Alicia Bane

Alicia Bane

It’s been pretty clear throughout this election cycle that our country is suffering from a wide and deep divide. The old saying “as Maine goes, so goes the nation” provides the perfect example as, for the first time in history, our electoral votes were split between the two major party candidates. But more than just choosing one side or the other, we’ve also become terrified of each other — each side believing the other poses a massive threat to our nation’s wellbeing. As a result, many of us are standing firmly on one side or the other, staring over to the other side of a massive chasm and asking “What the hell are those people thinking?”

As a citizen with her feet firmly planted on the left, and who has admittedly had a hard time understanding anything that goes on at the other side of the chasm, the past week has been difficult. I’ve cried angry, ugly tears. I altered my Facebook preferences to avoid seeing election news to give myself a break outside of work. As Deputy Managing Editor of The Times Record, I spent the first post-election hours of Wednesday morning selecting, editing and organizing Presidential election coverage to put onto our Nation pages. It was difficult, but when you work at a newspaper you push your feelings aside and do the work of informing the public.

My sadness may seem a bit melodramatic — or even downright silly — to those whose feet are planted firmly on the right, but that’s okay. I am more than aware that you have a hard time understanding people like me, because I know I’ve had a hard time understanding you. Maybe I can help clear up what this sadness is about, for the sake of clarity and understanding.

Feminist is a dirty word to many people, but a feminist is what I am and it is something that I am proud to be. A feminist is often described as a person who believes that men and women are equals, but it also means so much more than that. It also means that I want to support and empower not only women, but all people who face discrimination, marginalization and disenfranchisement. This means that my feminism is intersectional, and that I try to recognize that each one of us faces a number of different challenges for a number of different reasons, and many of those reasons converge. My aim is to be sensitive to each of those struggles and to help fight back against the many oppressions marginalized people face.

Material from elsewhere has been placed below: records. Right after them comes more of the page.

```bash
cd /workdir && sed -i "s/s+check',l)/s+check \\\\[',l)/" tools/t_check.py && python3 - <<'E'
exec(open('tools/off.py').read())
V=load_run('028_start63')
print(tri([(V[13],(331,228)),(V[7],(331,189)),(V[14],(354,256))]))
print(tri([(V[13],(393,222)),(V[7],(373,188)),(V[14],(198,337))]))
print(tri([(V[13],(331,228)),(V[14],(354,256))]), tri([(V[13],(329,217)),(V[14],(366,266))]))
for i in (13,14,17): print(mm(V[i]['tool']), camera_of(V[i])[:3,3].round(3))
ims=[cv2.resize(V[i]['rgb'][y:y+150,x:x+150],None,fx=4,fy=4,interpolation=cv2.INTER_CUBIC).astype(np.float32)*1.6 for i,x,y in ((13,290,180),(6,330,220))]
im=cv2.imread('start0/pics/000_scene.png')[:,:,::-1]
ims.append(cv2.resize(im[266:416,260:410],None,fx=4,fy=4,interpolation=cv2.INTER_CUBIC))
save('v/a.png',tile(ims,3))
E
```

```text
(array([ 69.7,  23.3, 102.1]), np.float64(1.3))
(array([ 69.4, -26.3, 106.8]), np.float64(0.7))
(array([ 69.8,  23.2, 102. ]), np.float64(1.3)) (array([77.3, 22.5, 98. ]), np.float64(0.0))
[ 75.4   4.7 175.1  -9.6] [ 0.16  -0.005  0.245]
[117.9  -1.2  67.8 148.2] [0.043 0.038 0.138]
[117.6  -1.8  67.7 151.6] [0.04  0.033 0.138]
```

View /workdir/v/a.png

Maybe that can help you understand why Donald Trump is my personal nightmare. When it comes to the people who are discriminated against in our culture, Trump has insulted or threatened everybody on the list — immigrants, refugees, Muslims, women, blacks, Mexicans, LGBT people, the disabled and more — with ease, while at the same time struggling to disavow endorsement from KKK leader David Duke.

I’ve talked to a number of different people in my post-election haze — including a handful of people who voted for Trump and seemed to also want to understand what Clinton supports were so upset about. Based on these few interactions, I’ve seen that we actually do have something in common — an urge to help those who are marginalized. The trouble is, we strongly disagree about who those people actually are.

From my view, Trump supporters feel angry because they believe the voices of middle class whites have been stifled. Many of them, for the first times in their lives, are seeing the media shift attention from the struggles of straight white citizens to the struggles of minorities — whether they be refugees, gay people, black people, or anyone else who isn’t white, straight or able-bodied. This is where the mantra of “the silent majority” comes from — white people have spent some time out of the spotlight since Obama was elected, and in turn, they feel silenced. While that doesn’t mean they don’t care about minorities, it does mean their concern for minorities cools down a bit when it starts to interfere with their need to feel like the top priority.

But while Trump supporters feel their win is righteous and that they now have a voice after 8 years of supposed oppression, Clinton supporters — myself included — see Trump’s victory as a massive step backward for social progress. We see marginalized people who were already silenced and in danger being set on a path that will make life even harder for them, while whites are given a big boost upward when they were already on top to begin with.

Obviously, Trump supporters paint the story in a different way — from what they tell me, they feel that the problems minorities face in this country are not as bad as those minorities and white liberals make them out to be. They feel that the media is lying to them, and that coverage of minority struggles is so overblown that it’s shifting equality into a place that is actually unequal — with whites at a disadvantage. They feel minorities are given favoritism while the needs of the white middle class are placed on the back burner. They feel silenced at best and villainized at worst.

I do not see that point of view as valid or truthful. I believe that we still very much live in a culture that prioritizes white points of view above those from people of color. I also feel that we favor the voices and experiences of men to those of women. I believe that even though we are starting to validate and support the voices of the marginalized more and more, we are still far from equality. I believe white conservatives are mistaking the amplification of minority voices as the silencing of their own.

However, as a feminist, I still feel inclined to offer understanding to anybody who feels that they are voiceless or oppressed. I would like to hear from Trump supporters who felt disenfranchised and silenced, and who voted accordingly. I would like to have a better understanding of what’s happening on the other side of the chasm, and I want them to have a better understanding of what’s happening on this side, too. It will take openness on the part of both sides to achieve.

Right now, many of us are still in pain and are not ready to be so open yet, and that’s okay. I think all of us need time to heal before we can really move forward and — hopefully — unify. But I hope, sooner rather than later, we can start. We may not be able to fill the chasm, but I’m hoping we can at least build a bridge.

Alicia Bane is Deputy Managing Editor of The Times Record.